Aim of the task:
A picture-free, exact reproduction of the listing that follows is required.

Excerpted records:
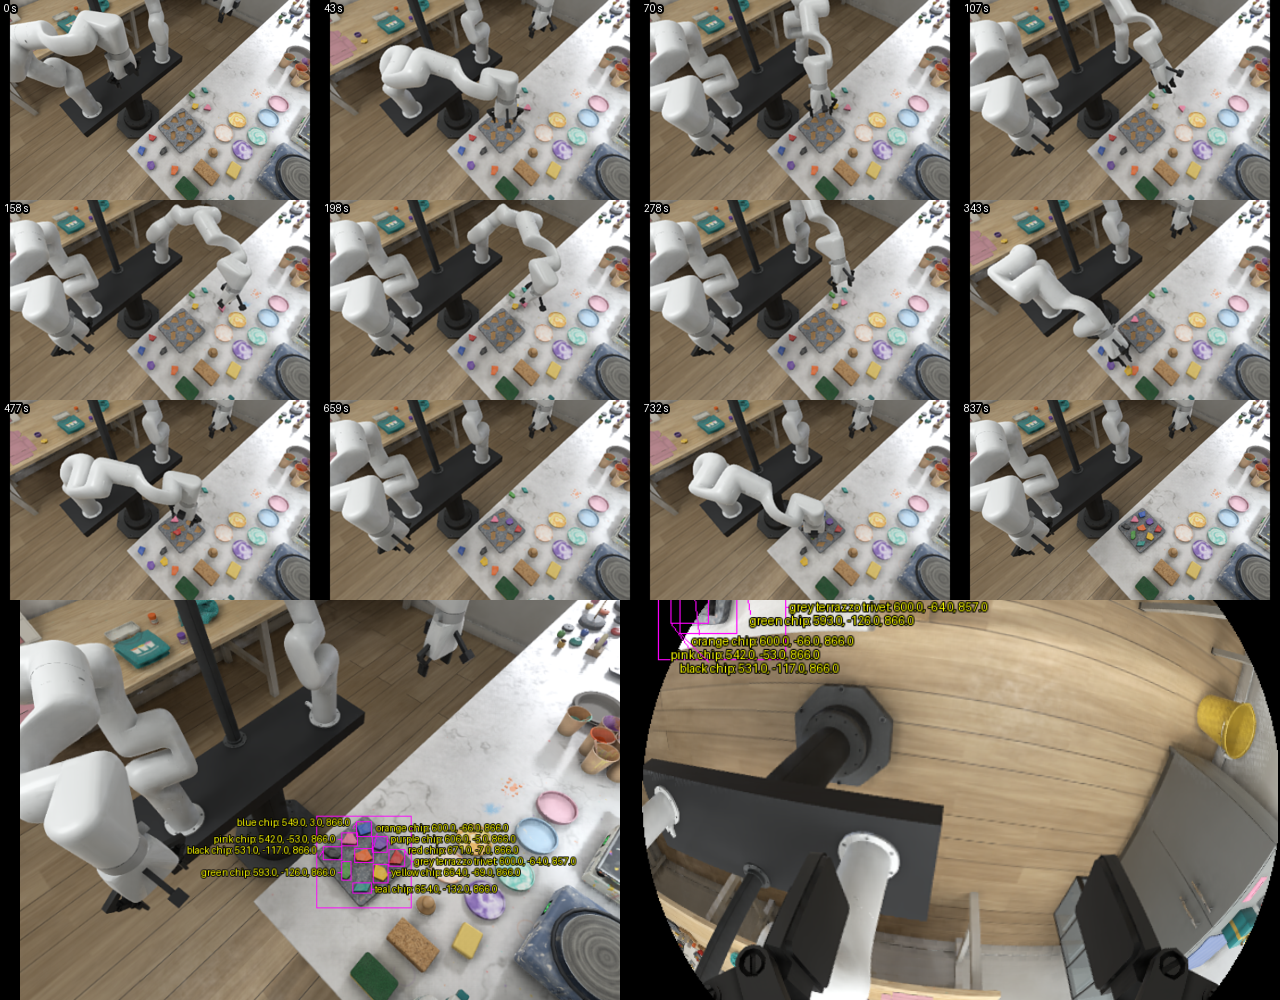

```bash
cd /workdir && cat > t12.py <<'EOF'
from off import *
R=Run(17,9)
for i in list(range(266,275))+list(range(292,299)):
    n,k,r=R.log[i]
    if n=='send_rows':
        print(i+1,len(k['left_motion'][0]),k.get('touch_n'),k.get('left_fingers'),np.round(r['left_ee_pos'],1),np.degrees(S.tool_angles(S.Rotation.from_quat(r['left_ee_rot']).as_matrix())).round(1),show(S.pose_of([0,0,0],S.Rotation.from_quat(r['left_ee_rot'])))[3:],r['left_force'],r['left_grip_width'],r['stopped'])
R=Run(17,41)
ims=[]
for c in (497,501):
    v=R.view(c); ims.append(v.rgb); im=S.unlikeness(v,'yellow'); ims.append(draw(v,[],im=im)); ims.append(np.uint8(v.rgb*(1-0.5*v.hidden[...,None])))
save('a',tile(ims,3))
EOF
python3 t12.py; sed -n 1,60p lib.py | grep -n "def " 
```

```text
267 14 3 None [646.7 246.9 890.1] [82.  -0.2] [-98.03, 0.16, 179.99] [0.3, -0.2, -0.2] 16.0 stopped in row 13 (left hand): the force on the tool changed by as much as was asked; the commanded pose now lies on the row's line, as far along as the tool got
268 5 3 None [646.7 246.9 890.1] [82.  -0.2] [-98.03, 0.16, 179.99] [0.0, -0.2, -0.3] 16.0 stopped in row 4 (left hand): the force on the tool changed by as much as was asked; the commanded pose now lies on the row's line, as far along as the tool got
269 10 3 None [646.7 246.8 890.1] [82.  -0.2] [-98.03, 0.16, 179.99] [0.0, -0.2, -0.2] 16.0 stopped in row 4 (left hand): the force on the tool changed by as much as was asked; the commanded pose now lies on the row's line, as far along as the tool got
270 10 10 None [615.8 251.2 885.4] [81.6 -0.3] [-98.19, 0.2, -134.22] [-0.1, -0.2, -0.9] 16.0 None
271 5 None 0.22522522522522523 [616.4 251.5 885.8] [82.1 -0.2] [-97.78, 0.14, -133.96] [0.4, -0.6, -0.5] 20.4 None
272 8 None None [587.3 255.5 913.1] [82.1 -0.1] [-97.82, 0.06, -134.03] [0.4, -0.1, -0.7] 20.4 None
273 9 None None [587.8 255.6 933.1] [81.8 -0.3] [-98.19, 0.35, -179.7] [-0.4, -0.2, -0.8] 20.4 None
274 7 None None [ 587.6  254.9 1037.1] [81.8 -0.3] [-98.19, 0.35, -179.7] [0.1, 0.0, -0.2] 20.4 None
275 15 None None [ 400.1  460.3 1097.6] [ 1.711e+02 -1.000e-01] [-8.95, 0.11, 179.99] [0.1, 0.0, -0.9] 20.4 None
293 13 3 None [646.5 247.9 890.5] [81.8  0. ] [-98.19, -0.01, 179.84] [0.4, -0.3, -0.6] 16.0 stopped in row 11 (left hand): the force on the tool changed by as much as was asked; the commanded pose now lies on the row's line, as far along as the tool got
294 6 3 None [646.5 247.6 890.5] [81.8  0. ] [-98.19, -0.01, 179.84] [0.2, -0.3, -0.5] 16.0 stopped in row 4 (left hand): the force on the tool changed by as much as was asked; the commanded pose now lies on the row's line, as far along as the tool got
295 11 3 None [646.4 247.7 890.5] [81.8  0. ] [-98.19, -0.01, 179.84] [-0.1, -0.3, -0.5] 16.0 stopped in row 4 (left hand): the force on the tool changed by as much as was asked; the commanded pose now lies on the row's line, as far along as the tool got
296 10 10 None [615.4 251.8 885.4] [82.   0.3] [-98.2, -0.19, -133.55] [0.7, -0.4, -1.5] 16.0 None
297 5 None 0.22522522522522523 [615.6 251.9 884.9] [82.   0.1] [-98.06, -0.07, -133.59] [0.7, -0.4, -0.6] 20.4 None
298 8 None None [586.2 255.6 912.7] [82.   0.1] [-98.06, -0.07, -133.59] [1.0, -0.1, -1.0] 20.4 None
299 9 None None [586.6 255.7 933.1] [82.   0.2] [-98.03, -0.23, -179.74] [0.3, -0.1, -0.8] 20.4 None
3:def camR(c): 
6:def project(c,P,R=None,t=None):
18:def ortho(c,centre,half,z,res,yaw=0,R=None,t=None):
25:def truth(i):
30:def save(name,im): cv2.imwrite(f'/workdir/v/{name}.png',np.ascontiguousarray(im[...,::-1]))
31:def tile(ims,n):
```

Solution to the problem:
```bash
cd /workdir && cat > t12.py <<'EOF'
from off import *
R=Run(17,9)
for i in list(range(266,275))+list(range(292,299)):
    n,k,r=R.log[i]
    if n=='send_rows':
        print(i+1,len(k['left_motion'][0]),k.get('touch_n'),k.get('left_fingers'),np.round(r['left_ee_pos'],1),np.degrees(S.tool_angles(S.Rotation.from_quat(r['left_ee_rot']).as_matrix())).round(1),show(S.pose_of([0,0,0],S.Rotation.from_quat(r['left_ee_rot'])))[3:],r['left_force'],r['left_grip_width'],r['stopped'])
R=Run(17,41)
ims=[]
for c in (497,501):
    v=R.view(c); ims.append(v.rgb); im=S.unlikeness(v,'yellow'); ims.append(draw(v,[],im=im)); ims.append(np.uint8(v.rgb*(1-0.5*v.hidden[...,None])))
save('a',tile(ims,3))
EOF
python3 t12.py; sed -n 1,60p lib.py | grep -n "def " 
```

```text
267 14 3 None [646.7 246.9 890.1] [82.  -0.2] [-98.03, 0.16, 179.99] [0.3, -0.2, -0.2] 16.0 stopped in row 13 (left hand): the force on the tool changed by as much as was asked; the commanded pose now lies on the row's line, as far along as the tool got
268 5 3 None [646.7 246.9 890.1] [82.  -0.2] [-98.03, 0.16, 179.99] [0.0, -0.2, -0.3] 16.0 stopped in row 4 (left hand): the force on the tool changed by as much as was asked; the commanded pose now lies on the row's line, as far along as the tool got
269 10 3 None [646.7 246.8 890.1] [82.  -0.2] [-98.03, 0.16, 179.99] [0.0, -0.2, -0.2] 16.0 stopped in row 4 (left hand): the force on the tool changed by as much as was asked; the commanded pose now lies on the row's line, as far along as the tool got
270 10 10 None [615.8 251.2 885.4] [81.6 -0.3] [-98.19, 0.2, -134.22] [-0.1, -0.2, -0.9] 16.0 None
271 5 None 0.22522522522522523 [616.4 251.5 885.8] [82.1 -0.2] [-97.78, 0.14, -133.96] [0.4, -0.6, -0.5] 20.4 None
272 8 None None [587.3 255.5 913.1] [82.1 -0.1] [-97.82, 0.06, -134.03] [0.4, -0.1, -0.7] 20.4 None
273 9 None None [587.8 255.6 933.1] [81.8 -0.3] [-98.19, 0.35, -179.7] [-0.4, -0.2, -0.8] 20.4 None
274 7 None None [ 587.6  254.9 1037.1] [81.8 -0.3] [-98.19, 0.35, -179.7] [0.1, 0.0, -0.2] 20.4 None
275 15 None None [ 400.1  460.3 1097.6] [ 1.711e+02 -1.000e-01] [-8.95, 0.11, 179.99] [0.1, 0.0, -0.9] 20.4 None
293 13 3 None [646.5 247.9 890.5] [81.8  0. ] [-98.19, -0.01, 179.84] [0.4, -0.3, -0.6] 16.0 stopped in row 11 (left hand): the force on the tool changed by as much as was asked; the commanded pose now lies on the row's line, as far along as the tool got
294 6 3 None [646.5 247.6 890.5] [81.8  0. ] [-98.19, -0.01, 179.84] [0.2, -0.3, -0.5] 16.0 stopped in row 4 (left hand): the force on the tool changed by as much as was asked; the commanded pose now lies on the row's line, as far along as the tool got
295 11 3 None [646.4 247.7 890.5] [81.8  0. ] [-98.19, -0.01, 179.84] [-0.1, -0.3, -0.5] 16.0 stopped in row 4 (left hand): the force on the tool changed by as much as was asked; the commanded pose now lies on the row's line, as far along as the tool got
296 10 10 None [615.4 251.8 885.4] [82.   0.3] [-98.2, -0.19, -133.55] [0.7, -0.4, -1.5] 16.0 None
297 5 None 0.22522522522522523 [615.6 251.9 884.9] [82.   0.1] [-98.06, -0.07, -133.59] [0.7, -0.4, -0.6] 20.4 None
298 8 None None [586.2 255.6 912.7] [82.   0.1] [-98.06, -0.07, -133.59] [1.0, -0.1, -1.0] 20.4 None
299 9 None None [586.6 255.7 933.1] [82.   0.2] [-98.03, -0.23, -179.74] [0.3, -0.1, -0.8] 20.4 None
3:def camR(c): 
6:def project(c,P,R=None,t=None):
18:def ortho(c,centre,half,z,res,yaw=0,R=None,t=None):
25:def truth(i):
30:def save(name,im): cv2.imwrite(f'/workdir/v/{name}.png',np.ascontiguousarray(im[...,::-1]))
31:def tile(ims,n):
```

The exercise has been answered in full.